Praetorian PR serves as the investment manager of Praetorian Fund and may be deemed to beneficially own the shares of common stock, $0.01 par value, of the Issuer (the "Shares") owned directly by Praetorian Fund. PCM serves as the manager of Praetorian Fund and may be deemed to beneficially own the Shares owned directly by Praetorian Fund. MGG is the controlling person and sole shareholder of Mongolia and may be deemed to beneficially own the Shares owned directly by Mongolia. Mr. Kupperman, as the managing member of each of Praetorian PR and PCM may be deemed to beneficially own the Shares owned directly by Praetorian Fund, and as the CEO and Executive Chairman of MGG may be deemed to beneficially own the Shares owned directly by Mongolia. |
(b) | Address or principal business office or, if
none, residence:
The address of the principal office of each of Praetorian PR and Mr. Kupperman is Carr 429, Km 4.1, Bo. Barrero, Rincon, Puerto Rico 00677. The address of the principal office of each of Praetorian Fund and PCM is 3271 Riviera Drive, Coral Gables, Florida 33134. The address of the principal office of each of Mongolia and MGG is 100 King Street West, Suite 5600, Toronto, Ontario, Canada, M5X 1C9. |
(c) | Citizenship:
Each of Praetorian Fund and PCM are organized under the laws of Delaware. Praetorian PR is organized under the laws of Puerto Rico. Mongolia is organized under the laws of Barbados. MGG is organized under the laws of Alberta, Canada. Mr. Kupperman is a citizen of the United States of America. |
(d) | Title of class of securities:
Common Stock, $0.01 par value |
(e) | CUSIP No.:
00181T107 |
Item 3. | If this statement is filed pursuant to §§
240.13d-1(b) or 240.13d-2(b) or (c), check whether the person filing is a: |
(a) | Broker
or dealer registered under section 15 of the Act (15 U.S.C. 78o); |
(b) | Bank
as defined in section 3(a)(6) of the Act (15 U.S.C. 78c); |
(c) | Insurance
company as defined in section 3(a)(19) of the Act (15 U.S.C. 78c); |
(d) | Investment
company registered under section 8 of the Investment Company Act of 1940 (15 U.S.C. 80a-8); |
(e) | An
investment adviser in accordance with § 240.13d-1(b)(1)(ii)(E); |
(f) | An
employee benefit plan or endowment fund in accordance with § 240.13d-1(b)(1)(ii)(F); |
(g) | A
parent holding company or control person in accordance with § 240.13d-1(b)(1)(ii)(G); |
(h) | A
savings associations as defined in Section 3(b) of the Federal Deposit Insurance Act (12 U.S.C.
1813); |
(i) | A
church plan that is excluded from the definition of an investment company under section 3(c)(14)

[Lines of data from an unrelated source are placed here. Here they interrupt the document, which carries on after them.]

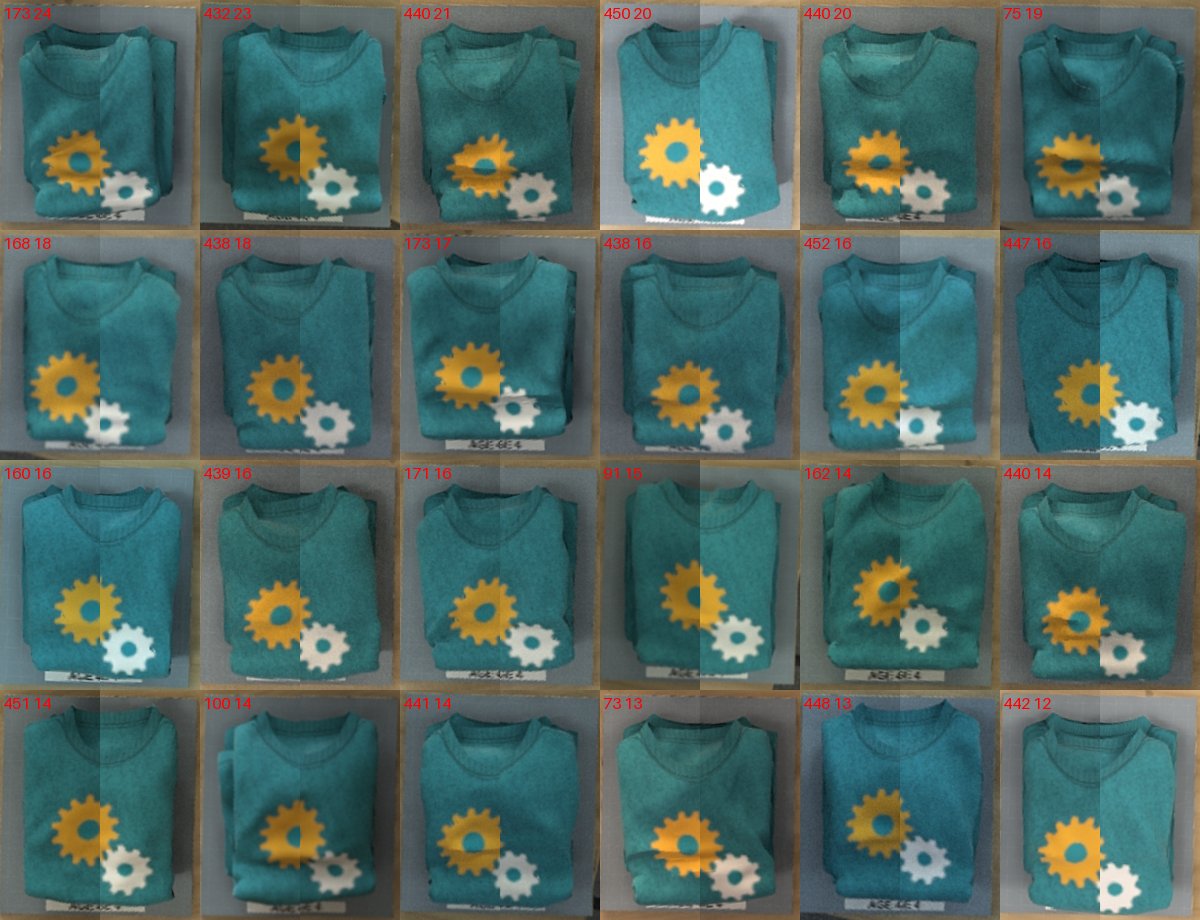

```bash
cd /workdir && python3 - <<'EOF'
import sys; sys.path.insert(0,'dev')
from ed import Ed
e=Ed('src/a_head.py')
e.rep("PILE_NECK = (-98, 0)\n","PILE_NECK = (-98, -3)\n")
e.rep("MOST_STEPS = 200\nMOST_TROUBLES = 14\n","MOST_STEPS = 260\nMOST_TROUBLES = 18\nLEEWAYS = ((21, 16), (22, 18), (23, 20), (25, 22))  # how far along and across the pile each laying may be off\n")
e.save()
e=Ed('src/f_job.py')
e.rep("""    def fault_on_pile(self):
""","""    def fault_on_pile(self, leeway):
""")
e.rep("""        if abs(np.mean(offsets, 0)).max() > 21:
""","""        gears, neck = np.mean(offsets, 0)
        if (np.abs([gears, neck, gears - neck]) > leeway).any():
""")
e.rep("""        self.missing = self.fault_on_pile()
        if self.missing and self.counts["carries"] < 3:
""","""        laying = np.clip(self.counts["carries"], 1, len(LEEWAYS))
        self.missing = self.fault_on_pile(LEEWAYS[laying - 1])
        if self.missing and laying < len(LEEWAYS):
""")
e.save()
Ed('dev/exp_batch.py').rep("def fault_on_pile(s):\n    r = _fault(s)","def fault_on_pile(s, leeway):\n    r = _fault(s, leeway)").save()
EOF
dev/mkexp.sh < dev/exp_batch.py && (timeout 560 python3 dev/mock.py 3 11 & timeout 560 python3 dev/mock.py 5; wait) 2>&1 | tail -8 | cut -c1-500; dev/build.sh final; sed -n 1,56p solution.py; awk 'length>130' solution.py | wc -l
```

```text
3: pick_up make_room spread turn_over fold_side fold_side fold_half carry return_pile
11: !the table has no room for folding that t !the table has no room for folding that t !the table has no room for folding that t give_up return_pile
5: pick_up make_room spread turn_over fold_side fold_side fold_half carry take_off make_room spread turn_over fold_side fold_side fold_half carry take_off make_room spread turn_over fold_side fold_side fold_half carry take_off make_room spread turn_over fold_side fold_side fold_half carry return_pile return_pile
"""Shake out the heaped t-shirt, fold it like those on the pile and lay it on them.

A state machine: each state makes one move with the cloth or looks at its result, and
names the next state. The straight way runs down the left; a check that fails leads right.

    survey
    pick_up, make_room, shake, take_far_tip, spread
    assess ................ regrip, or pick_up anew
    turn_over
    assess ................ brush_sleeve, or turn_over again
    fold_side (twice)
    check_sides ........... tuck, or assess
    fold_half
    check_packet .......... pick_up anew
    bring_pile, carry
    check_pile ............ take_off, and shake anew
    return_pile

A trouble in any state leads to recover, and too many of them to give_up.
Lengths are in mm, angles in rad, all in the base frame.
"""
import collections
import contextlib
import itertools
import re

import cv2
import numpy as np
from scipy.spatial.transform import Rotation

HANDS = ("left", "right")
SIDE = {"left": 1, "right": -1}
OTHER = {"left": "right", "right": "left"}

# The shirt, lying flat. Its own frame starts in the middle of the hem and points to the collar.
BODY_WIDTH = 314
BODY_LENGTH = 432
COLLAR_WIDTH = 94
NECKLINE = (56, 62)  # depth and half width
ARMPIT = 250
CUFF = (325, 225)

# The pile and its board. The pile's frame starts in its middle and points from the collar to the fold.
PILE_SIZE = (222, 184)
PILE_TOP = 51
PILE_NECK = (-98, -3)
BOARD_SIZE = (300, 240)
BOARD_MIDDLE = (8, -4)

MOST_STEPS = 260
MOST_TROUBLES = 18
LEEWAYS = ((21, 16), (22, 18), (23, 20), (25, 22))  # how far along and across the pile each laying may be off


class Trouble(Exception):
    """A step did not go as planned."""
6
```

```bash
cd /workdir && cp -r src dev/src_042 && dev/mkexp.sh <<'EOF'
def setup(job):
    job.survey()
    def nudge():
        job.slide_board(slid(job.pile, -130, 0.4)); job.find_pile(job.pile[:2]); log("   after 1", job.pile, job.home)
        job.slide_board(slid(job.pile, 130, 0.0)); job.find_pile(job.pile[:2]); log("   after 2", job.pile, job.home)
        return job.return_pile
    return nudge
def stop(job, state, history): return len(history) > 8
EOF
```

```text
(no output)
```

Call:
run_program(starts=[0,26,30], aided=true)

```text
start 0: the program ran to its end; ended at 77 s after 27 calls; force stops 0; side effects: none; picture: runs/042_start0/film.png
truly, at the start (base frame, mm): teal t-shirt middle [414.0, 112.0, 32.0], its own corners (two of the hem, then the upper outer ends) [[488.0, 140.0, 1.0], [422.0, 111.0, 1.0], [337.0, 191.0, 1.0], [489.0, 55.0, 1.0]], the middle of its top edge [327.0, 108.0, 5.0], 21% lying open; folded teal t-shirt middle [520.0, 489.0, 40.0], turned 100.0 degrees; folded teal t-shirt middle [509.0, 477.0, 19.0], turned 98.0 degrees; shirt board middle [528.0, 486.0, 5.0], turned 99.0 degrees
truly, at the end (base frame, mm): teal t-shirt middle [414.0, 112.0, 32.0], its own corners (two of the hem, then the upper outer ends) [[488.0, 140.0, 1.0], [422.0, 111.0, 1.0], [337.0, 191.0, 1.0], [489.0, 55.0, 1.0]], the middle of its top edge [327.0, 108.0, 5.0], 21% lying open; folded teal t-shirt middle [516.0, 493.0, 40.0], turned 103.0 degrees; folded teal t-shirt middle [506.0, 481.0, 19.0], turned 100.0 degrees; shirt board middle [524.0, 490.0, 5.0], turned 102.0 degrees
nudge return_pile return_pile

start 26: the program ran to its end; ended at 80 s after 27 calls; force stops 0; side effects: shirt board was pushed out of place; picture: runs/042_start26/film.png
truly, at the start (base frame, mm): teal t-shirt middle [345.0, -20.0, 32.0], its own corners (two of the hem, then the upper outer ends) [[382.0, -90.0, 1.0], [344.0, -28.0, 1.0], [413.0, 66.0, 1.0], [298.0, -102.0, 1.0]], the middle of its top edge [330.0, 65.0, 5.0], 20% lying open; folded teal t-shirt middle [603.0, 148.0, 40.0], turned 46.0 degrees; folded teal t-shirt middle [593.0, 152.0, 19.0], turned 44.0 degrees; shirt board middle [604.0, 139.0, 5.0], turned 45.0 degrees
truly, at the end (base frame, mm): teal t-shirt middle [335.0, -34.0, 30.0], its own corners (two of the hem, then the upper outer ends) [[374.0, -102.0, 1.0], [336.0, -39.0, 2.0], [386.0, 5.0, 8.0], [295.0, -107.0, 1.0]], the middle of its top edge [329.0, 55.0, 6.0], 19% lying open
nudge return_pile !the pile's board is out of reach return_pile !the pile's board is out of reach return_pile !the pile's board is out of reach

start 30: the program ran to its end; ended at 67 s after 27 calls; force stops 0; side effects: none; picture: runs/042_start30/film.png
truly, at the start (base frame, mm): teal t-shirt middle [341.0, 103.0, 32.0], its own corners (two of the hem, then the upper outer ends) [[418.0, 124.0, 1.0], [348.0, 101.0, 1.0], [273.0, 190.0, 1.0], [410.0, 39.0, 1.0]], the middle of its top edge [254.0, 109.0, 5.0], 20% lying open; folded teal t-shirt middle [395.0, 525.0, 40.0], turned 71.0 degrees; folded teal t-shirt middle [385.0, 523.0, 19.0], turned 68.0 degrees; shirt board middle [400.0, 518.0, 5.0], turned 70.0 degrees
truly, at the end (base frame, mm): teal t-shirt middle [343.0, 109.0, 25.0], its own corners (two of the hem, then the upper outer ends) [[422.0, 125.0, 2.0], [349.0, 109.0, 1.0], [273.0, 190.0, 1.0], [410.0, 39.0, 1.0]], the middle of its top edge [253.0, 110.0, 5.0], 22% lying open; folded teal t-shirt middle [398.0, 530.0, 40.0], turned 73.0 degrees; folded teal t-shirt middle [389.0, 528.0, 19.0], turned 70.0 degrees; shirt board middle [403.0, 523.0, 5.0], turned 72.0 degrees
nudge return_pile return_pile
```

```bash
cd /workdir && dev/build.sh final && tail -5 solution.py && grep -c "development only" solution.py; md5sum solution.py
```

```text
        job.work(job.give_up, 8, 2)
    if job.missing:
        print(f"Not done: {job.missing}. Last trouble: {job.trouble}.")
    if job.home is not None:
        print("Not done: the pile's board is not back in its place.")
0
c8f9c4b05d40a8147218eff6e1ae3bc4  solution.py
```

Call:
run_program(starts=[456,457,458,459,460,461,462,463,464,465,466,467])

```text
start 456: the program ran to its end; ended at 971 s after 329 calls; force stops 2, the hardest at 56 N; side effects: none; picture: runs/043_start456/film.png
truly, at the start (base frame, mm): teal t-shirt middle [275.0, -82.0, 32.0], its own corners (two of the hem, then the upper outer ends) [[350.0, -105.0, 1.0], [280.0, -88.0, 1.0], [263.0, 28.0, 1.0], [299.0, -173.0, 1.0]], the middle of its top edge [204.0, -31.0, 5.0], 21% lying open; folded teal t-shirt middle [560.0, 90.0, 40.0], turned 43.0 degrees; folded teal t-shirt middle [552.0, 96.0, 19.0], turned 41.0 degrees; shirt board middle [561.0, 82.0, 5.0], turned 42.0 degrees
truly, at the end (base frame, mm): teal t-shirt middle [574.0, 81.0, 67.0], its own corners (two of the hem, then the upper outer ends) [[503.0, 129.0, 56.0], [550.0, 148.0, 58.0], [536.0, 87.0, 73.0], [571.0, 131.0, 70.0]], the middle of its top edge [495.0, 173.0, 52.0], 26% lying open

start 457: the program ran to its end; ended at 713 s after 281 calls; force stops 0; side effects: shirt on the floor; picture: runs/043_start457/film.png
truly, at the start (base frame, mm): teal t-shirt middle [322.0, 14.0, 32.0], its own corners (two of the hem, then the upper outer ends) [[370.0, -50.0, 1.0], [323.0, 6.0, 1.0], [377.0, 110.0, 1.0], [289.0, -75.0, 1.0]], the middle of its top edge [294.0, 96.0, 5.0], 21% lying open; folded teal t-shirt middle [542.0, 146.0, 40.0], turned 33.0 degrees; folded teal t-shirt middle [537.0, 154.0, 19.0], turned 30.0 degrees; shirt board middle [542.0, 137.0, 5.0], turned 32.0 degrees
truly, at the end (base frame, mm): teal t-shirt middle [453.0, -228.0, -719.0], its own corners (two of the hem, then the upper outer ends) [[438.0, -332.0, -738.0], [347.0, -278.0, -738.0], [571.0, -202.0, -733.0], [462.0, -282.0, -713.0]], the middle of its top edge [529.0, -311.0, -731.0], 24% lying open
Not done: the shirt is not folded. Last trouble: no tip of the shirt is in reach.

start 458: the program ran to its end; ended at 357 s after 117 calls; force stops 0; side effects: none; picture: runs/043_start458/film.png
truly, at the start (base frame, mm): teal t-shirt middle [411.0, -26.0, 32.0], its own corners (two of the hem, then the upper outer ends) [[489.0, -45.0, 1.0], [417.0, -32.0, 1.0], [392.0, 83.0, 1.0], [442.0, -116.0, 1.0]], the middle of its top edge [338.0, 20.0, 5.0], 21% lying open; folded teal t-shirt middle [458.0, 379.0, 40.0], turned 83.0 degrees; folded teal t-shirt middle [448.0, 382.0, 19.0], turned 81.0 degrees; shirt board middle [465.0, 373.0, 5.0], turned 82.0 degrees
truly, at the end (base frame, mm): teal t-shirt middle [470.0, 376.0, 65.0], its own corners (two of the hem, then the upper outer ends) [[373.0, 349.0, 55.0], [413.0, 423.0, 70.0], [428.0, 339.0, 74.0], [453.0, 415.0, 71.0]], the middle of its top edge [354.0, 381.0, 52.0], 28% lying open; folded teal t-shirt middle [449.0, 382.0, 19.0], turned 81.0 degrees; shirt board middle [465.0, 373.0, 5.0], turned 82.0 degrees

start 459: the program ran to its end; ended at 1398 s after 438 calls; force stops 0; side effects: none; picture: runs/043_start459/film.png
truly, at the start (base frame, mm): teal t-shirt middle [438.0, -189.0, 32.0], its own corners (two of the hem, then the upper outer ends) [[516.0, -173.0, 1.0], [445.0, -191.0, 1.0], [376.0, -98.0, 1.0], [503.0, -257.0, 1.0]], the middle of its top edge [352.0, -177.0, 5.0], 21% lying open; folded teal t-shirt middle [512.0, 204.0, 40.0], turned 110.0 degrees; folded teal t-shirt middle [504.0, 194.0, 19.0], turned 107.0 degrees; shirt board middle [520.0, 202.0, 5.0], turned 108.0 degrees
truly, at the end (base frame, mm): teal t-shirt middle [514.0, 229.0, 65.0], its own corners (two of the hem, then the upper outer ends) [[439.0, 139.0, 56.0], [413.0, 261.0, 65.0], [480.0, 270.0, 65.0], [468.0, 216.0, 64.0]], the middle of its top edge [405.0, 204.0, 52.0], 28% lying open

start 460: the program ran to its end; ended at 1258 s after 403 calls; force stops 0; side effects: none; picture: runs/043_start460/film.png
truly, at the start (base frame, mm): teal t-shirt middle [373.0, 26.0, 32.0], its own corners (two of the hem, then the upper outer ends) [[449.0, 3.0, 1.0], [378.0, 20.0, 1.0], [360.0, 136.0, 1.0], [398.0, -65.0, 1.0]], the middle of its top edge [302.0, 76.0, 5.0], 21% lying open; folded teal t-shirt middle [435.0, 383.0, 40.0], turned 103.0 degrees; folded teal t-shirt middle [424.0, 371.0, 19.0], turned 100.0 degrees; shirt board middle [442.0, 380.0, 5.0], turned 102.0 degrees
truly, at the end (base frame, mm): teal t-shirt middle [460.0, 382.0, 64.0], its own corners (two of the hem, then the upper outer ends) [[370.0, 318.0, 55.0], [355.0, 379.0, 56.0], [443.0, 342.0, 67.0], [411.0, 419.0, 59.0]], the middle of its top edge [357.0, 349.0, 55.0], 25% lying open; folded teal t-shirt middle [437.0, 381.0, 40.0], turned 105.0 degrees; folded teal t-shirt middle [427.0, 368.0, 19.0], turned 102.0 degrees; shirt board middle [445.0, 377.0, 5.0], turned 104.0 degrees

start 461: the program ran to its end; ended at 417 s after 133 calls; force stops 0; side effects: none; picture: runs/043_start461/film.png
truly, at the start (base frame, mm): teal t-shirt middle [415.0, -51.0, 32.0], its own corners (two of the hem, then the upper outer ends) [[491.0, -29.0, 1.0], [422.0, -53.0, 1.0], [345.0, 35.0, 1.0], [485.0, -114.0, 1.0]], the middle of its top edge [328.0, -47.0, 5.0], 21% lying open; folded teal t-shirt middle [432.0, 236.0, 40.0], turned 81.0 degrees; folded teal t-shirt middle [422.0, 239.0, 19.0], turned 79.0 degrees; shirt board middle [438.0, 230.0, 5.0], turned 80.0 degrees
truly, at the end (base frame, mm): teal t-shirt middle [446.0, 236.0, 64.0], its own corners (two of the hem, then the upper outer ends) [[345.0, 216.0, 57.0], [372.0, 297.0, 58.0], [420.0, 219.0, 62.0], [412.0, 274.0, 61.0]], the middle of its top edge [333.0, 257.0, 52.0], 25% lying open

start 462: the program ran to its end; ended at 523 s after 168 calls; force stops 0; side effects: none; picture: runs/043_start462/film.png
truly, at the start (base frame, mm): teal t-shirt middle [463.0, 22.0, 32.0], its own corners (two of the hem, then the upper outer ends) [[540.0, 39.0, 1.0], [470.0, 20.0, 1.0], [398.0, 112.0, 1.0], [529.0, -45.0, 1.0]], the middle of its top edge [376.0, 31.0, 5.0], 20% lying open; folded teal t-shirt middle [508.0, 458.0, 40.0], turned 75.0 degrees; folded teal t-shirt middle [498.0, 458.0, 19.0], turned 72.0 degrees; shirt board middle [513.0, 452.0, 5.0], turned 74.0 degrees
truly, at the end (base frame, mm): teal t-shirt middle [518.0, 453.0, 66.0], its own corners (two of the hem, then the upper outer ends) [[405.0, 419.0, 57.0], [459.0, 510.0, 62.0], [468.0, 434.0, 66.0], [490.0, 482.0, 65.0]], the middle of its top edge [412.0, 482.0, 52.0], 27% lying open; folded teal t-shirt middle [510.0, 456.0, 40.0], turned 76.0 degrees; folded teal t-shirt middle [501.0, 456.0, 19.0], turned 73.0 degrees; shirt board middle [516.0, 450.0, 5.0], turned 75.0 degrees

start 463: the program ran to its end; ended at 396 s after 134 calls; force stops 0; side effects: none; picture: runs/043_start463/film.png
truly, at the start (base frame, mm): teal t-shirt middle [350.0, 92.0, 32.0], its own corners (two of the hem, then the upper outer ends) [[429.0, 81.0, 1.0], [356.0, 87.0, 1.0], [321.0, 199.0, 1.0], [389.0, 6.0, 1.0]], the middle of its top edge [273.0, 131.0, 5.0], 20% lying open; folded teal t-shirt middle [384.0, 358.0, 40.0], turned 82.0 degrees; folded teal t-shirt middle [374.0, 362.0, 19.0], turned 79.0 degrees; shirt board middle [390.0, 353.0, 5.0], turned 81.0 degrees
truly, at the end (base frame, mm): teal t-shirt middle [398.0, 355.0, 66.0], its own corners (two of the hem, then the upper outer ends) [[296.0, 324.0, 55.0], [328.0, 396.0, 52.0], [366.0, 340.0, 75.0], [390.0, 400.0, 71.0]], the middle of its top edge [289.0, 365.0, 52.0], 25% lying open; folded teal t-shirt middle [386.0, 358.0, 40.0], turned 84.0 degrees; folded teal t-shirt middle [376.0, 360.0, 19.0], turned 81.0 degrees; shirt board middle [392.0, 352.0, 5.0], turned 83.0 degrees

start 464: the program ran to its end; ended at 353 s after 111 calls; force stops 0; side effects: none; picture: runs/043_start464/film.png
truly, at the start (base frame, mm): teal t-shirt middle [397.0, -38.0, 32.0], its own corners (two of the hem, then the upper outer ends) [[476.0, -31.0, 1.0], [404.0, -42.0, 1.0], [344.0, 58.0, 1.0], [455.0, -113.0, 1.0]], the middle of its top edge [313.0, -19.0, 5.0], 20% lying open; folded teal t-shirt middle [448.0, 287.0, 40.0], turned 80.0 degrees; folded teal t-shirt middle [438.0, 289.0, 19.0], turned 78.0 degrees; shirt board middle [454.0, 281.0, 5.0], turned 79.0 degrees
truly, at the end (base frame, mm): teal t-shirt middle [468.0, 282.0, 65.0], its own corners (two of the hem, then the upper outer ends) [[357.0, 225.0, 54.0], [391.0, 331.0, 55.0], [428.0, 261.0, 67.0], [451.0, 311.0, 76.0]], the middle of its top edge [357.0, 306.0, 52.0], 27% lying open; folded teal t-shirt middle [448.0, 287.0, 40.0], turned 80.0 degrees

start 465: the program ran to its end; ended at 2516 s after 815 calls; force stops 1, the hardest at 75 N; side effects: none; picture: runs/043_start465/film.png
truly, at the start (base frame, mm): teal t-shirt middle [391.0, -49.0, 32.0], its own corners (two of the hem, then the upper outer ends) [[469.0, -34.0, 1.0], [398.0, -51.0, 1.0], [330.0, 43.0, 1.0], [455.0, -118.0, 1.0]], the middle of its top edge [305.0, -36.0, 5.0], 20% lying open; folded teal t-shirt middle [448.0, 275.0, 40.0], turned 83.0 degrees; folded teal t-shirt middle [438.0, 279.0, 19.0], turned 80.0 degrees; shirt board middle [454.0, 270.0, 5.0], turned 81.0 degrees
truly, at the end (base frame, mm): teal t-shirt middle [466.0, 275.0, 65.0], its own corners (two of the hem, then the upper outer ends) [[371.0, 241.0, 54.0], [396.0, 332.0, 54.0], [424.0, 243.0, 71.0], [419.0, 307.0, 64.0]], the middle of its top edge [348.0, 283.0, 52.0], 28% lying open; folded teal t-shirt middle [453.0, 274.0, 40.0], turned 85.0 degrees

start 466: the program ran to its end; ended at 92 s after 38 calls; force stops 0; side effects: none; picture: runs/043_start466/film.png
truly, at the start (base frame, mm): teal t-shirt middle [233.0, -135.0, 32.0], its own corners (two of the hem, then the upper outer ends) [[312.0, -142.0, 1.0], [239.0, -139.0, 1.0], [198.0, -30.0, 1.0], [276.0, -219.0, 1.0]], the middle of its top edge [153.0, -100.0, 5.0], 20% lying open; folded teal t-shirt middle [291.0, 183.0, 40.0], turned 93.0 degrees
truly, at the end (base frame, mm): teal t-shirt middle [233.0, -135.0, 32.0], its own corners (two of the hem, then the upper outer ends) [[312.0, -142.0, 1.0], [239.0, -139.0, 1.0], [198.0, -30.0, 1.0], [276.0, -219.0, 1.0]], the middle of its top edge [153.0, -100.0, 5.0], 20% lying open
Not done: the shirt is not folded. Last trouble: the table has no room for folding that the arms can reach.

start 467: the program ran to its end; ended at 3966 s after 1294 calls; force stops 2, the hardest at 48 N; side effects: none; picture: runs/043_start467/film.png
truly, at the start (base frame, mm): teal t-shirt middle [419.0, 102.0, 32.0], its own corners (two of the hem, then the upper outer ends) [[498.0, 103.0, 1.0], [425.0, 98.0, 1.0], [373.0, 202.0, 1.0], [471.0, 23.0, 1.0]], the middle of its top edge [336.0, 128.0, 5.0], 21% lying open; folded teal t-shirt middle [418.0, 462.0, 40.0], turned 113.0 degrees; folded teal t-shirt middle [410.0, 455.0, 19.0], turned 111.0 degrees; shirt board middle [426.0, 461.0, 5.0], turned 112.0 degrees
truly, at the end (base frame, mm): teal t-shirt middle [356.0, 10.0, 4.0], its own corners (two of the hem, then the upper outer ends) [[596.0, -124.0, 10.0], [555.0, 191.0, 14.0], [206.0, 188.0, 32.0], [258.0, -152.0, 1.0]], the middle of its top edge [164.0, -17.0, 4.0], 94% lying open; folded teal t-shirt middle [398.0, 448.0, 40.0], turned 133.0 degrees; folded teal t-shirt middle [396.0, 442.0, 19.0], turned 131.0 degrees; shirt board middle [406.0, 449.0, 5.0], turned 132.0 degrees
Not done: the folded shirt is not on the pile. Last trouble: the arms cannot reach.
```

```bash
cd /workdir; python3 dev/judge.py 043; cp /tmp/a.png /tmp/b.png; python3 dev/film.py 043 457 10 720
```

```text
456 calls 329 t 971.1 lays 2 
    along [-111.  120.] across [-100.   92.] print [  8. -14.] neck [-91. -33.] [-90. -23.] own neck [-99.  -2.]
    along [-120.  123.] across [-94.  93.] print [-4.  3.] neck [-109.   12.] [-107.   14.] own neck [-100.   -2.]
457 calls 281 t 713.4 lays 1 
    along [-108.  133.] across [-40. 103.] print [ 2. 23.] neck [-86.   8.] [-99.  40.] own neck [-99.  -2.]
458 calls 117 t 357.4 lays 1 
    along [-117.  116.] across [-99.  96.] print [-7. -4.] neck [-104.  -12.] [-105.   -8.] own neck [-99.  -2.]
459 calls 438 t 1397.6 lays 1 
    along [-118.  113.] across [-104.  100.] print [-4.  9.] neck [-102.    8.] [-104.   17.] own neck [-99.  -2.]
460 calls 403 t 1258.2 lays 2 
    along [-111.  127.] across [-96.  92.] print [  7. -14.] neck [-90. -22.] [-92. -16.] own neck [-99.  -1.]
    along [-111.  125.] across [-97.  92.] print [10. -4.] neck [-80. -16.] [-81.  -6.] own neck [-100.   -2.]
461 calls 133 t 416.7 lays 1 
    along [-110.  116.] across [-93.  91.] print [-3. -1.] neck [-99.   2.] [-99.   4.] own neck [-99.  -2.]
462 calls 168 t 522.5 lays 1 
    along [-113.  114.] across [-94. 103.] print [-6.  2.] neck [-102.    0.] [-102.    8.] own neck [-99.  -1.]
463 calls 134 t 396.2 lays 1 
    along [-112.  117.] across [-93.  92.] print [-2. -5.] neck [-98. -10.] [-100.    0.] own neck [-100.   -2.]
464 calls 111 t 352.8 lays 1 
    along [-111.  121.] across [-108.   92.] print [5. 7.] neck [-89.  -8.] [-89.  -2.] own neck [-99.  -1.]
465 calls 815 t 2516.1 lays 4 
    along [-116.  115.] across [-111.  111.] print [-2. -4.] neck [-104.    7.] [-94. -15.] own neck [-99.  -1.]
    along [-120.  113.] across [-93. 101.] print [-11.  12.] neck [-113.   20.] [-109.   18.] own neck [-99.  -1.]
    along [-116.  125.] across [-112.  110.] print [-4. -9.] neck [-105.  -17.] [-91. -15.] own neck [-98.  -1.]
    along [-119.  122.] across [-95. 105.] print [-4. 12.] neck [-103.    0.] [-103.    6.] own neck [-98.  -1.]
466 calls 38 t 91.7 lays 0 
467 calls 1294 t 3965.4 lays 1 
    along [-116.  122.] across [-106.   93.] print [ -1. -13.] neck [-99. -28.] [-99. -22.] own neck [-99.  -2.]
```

of the Investment Company Act of 1940 (15 U.S.C. 80a-3); |
(j) | A
non-U.S. institution in accordance with § 240.13d-1(b)(1)(ii)(J). If filing as a non-U.S.
institution in accordance with § 240.13d-1(b)(1)(ii)(J), please
specify the type of institution: |
(k) | Group,
in accordance with Rule 240.13d-1(b)(1)(ii)(K). |
| |
Item 4. | Ownership |
(a) | Amount beneficially owned:
As of the close of business on December 31, 2024:
(i) Praetorian Fund directly beneficially owned 950,000 Shares;
(ii) Praetorian PR, as the investment manager of Praetorian Fund, may be deemed the beneficial owner of the 950,000 Shares directly beneficially owned by Praetorian Fund;
(iii) PCM, as the manager of Praetorian Fund, may be deemed the beneficial owner of the 950,000 Shares directly beneficially owned by Praetorian Fund;
(iv) Mongolia directly beneficially owned 115,000 Shares;
(v) MGG, as the controlling person and sole shareholder of Mongolia, may be deemed the beneficial owner of the 115,000 Shares directly beneficially owned by Mongolia; and
(vi) Mr. Kupperman, as the managing member of each of Praetorian PR and PCM and the CEO and Executive Chairman of MGG, may be deemed the beneficial owner of the 950,000 Shares directly beneficially owned by Praetorian Fund and the 115,000 Shares directly beneficially owned by Mongolia.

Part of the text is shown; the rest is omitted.